An open MRI platform will be new for the hospital's radiology group, and QEHB will also feature Siemens' Magnetom Verio 3 Tesla MR scanner which will be used for complex imaging. He said UHB currently has access to a 3 tesla scanner only for research purposes at another center.

"The Verio 3T sits on the footprint of a 1.5 scanner with a short and open bore," said Holmes, in contrast to 3T research scanners that patients find uncomfortable enough to refuse to return for follow up scans.

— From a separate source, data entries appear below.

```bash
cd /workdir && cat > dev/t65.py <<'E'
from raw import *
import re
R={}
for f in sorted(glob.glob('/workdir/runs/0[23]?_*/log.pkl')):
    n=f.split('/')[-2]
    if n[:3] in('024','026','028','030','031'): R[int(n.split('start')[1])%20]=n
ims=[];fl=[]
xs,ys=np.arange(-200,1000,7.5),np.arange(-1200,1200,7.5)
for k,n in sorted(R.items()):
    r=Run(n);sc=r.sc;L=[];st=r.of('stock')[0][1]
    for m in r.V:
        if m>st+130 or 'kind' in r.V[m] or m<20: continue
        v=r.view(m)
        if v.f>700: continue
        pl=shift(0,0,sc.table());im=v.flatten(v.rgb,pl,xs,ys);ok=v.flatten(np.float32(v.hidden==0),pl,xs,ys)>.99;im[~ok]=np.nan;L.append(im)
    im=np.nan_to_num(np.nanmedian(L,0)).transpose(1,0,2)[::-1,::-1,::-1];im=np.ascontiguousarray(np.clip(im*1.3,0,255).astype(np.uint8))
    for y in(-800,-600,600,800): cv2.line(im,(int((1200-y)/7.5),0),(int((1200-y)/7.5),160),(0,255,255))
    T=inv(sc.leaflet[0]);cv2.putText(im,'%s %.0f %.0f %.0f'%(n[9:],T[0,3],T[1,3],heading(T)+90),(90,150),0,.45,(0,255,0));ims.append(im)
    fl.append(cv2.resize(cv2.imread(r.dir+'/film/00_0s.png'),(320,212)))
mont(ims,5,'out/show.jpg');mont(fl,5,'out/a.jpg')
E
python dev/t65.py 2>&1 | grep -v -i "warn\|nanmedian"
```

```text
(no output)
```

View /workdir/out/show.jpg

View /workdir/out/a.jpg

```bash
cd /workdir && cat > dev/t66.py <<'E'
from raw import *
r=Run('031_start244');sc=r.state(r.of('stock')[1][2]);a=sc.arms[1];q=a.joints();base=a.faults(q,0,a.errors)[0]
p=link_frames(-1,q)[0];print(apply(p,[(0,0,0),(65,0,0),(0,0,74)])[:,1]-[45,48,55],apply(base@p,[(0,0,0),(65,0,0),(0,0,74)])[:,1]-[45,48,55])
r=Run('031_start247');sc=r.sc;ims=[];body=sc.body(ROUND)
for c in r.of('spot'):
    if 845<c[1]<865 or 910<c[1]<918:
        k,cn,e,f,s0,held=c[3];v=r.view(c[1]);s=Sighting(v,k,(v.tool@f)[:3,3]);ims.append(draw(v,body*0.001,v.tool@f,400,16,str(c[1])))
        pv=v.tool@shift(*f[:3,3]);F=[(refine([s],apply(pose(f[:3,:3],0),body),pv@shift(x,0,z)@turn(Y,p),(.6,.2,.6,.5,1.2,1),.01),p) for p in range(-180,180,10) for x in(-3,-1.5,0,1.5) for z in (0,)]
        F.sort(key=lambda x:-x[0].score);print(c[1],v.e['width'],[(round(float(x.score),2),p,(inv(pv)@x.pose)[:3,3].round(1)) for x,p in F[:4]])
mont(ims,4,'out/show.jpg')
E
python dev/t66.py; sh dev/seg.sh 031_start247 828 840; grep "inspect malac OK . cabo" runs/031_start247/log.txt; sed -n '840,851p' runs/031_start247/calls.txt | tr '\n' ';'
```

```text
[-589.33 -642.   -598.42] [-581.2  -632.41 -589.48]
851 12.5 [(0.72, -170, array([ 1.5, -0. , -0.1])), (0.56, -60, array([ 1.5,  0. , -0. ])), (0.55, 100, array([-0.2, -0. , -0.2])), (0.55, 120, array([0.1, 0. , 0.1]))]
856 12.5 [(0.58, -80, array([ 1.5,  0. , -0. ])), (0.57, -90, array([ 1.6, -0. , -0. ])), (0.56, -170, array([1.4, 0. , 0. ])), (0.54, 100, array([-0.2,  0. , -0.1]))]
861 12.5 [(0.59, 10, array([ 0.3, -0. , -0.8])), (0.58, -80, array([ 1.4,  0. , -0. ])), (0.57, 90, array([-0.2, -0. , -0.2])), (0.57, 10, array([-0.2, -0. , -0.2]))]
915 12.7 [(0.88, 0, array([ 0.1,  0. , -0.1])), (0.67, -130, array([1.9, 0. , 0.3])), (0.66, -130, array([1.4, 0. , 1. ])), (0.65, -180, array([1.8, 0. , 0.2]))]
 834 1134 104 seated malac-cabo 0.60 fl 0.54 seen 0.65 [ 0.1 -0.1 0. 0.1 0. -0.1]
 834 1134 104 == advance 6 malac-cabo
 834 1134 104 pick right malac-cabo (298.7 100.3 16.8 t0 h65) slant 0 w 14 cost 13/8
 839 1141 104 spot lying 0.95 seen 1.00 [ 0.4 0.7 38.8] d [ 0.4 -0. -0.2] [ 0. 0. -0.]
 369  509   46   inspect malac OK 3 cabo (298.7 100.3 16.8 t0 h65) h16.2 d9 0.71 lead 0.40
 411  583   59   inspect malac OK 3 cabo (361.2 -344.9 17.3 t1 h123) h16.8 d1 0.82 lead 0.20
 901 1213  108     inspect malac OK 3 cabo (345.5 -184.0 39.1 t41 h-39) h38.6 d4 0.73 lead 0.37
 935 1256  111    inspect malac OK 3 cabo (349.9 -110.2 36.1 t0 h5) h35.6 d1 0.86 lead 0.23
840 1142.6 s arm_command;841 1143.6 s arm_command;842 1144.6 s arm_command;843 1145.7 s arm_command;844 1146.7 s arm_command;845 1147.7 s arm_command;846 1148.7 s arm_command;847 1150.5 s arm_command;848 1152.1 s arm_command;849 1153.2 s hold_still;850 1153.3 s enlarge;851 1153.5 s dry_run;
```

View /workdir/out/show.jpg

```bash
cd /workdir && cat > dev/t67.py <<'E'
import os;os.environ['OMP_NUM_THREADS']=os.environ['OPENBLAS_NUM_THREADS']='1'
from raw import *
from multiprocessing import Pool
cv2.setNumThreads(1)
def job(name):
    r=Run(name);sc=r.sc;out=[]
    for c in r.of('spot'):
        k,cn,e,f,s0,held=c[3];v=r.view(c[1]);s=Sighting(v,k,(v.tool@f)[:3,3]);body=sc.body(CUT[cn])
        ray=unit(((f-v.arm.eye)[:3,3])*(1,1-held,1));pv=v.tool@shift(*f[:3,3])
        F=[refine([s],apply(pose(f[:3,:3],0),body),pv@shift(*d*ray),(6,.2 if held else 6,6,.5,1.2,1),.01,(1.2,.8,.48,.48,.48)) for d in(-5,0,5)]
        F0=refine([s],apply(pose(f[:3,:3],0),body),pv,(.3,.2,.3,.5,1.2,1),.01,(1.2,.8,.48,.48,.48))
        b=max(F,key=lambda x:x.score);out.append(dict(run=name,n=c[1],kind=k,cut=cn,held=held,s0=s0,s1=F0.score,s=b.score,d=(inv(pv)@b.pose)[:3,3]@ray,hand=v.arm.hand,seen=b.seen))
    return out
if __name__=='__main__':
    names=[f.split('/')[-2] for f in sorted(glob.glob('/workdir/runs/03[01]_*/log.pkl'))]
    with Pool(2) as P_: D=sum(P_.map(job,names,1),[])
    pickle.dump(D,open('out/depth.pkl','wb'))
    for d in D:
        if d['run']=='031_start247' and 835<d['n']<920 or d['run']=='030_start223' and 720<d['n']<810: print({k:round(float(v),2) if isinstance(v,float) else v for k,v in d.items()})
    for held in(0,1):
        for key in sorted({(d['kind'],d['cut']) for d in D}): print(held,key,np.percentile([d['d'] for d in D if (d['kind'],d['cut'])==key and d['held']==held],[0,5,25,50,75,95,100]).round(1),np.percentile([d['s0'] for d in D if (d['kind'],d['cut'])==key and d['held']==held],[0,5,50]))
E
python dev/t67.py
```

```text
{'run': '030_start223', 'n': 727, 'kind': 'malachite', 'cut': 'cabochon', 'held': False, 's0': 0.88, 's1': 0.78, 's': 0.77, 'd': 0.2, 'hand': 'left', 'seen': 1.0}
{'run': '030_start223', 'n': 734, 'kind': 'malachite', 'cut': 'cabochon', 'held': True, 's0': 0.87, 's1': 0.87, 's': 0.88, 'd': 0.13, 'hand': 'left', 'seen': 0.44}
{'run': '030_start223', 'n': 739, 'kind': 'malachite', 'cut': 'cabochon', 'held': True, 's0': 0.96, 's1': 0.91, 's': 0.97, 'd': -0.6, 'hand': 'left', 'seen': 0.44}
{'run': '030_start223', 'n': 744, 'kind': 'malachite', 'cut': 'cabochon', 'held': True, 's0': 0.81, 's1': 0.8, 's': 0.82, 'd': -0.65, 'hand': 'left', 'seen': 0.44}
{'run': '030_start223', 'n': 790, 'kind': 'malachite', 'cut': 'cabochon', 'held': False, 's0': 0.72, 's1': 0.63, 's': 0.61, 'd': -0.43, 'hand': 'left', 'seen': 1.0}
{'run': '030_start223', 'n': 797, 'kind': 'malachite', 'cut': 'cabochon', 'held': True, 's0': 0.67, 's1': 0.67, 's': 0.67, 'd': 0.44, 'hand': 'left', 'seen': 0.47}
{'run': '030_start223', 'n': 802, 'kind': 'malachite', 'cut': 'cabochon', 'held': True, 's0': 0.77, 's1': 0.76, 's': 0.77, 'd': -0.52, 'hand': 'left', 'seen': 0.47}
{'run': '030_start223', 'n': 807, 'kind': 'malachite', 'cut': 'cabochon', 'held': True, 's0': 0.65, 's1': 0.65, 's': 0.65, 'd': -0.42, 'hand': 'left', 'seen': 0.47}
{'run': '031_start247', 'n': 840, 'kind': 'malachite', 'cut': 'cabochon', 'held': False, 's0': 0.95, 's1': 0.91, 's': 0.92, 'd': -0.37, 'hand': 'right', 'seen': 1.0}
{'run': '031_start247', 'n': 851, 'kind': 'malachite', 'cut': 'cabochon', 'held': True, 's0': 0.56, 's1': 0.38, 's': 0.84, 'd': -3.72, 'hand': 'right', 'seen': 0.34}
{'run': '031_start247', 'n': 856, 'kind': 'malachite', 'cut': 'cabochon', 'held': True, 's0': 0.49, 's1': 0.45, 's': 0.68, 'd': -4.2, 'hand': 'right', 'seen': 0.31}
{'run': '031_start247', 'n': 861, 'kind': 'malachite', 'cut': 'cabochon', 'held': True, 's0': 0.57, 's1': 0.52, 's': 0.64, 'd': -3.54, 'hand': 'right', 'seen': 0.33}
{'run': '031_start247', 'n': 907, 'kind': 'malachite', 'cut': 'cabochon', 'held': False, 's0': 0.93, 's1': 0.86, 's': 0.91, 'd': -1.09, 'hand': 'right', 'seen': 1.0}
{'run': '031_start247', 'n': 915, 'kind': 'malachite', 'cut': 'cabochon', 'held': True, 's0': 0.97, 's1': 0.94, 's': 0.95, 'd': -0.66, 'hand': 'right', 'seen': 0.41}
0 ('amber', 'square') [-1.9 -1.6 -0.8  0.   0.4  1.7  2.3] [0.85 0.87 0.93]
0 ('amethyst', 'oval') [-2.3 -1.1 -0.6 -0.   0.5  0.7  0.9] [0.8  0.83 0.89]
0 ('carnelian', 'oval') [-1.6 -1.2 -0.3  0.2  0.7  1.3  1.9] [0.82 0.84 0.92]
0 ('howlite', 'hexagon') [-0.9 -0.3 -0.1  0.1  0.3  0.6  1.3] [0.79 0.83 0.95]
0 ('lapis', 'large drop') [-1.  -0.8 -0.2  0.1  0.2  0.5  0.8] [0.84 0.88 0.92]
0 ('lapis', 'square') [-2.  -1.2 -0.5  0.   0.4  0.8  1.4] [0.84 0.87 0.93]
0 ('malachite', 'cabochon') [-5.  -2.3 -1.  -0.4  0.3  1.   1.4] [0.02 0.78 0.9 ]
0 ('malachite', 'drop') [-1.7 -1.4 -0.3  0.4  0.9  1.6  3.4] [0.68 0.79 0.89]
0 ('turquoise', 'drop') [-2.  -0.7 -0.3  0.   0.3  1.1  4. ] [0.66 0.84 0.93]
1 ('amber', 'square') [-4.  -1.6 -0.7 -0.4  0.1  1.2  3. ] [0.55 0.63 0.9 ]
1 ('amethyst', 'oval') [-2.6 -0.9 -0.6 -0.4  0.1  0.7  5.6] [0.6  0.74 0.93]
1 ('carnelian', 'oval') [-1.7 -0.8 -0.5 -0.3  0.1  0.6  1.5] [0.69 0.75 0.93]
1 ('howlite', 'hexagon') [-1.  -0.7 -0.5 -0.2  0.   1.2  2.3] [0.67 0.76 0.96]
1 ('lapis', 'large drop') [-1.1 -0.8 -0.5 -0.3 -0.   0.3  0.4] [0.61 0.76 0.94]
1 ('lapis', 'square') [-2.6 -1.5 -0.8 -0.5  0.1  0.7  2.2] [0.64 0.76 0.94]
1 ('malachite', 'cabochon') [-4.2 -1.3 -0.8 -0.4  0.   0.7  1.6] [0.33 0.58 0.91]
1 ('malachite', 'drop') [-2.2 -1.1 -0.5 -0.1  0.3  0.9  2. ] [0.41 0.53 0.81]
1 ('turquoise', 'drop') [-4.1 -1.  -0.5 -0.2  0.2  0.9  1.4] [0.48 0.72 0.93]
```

UHB is the leading teaching and research hospital trust in the Midlands and is a regional center for organ transplant, trauma, burns, plastic surgery, cardiology and neurosciences.

Paul Brettle, imaging X-ray group manager at UHB, said, "The new hospital will be a flagship site in terms of the services we will be able to provide for the community and we also want to ensure such innovative technology will assist us in not only keeping waiting lists down, but in tackling conditions that are increasing in an ageing population."

Presentations among the "usual suspects" in UK medical imaging begin in early May for another hospital consolidation underway by Mid Yorkshire Hospitals NHS Trust that is constructing two brand-new hospitals, the Pinderfields Hospital in Wakefield and the Pontefract Hospital in Pontefract.

Procurement of scanners and other medical imaging modalities is being conducted through a NHS Supply Chain tender.

Licensing accord on laser sintering

EOS GmbH Electro Optical Systems (Krailling, Germany) and Trumpf Werkzeugmaschinen said they have signed an agreement with MTT Technologies Ltd. (Stone, UK) and MTT Technologies GmbH in Germany.

Both MTT companies receive a non-exclusive license for certain EOS and Trumpf patent rights regarding the laser-sintering process. The new contract replaces a previous agreement between EOS, Trumpf, MCP Tooling Technology Ltd. (now MTT Technologies Ltd) and MCP-HEK Tooling GmbH (now MTT Technologies GmbH), which now includes the license for the U.S. and Canada.

Under the new agreement, EOS also has withdrawn a lawsuit against MTT that was pending at the U.S. District Court in South Carolina.

The parties have agreed not to disclose the level of license fees to be paid by MTT.

EOS was founded in 1989 and is a global leader in the field of laser-sintering, the key technology for e-manufacturing. Components can be produced quickly, flexibly and cost-effectively, directly from electronic data.

The method accelerates product development and modernizes production processes.

With about 50 subsidiaries and branch offices, the EOS group is represented in almost every European country, in North and South America as well as in Asia. Production locations can be found in Germany, Austria, China, Czech Republic, France, Great Britain, Japan, Mexico, Poland, Switzerland and the U.S.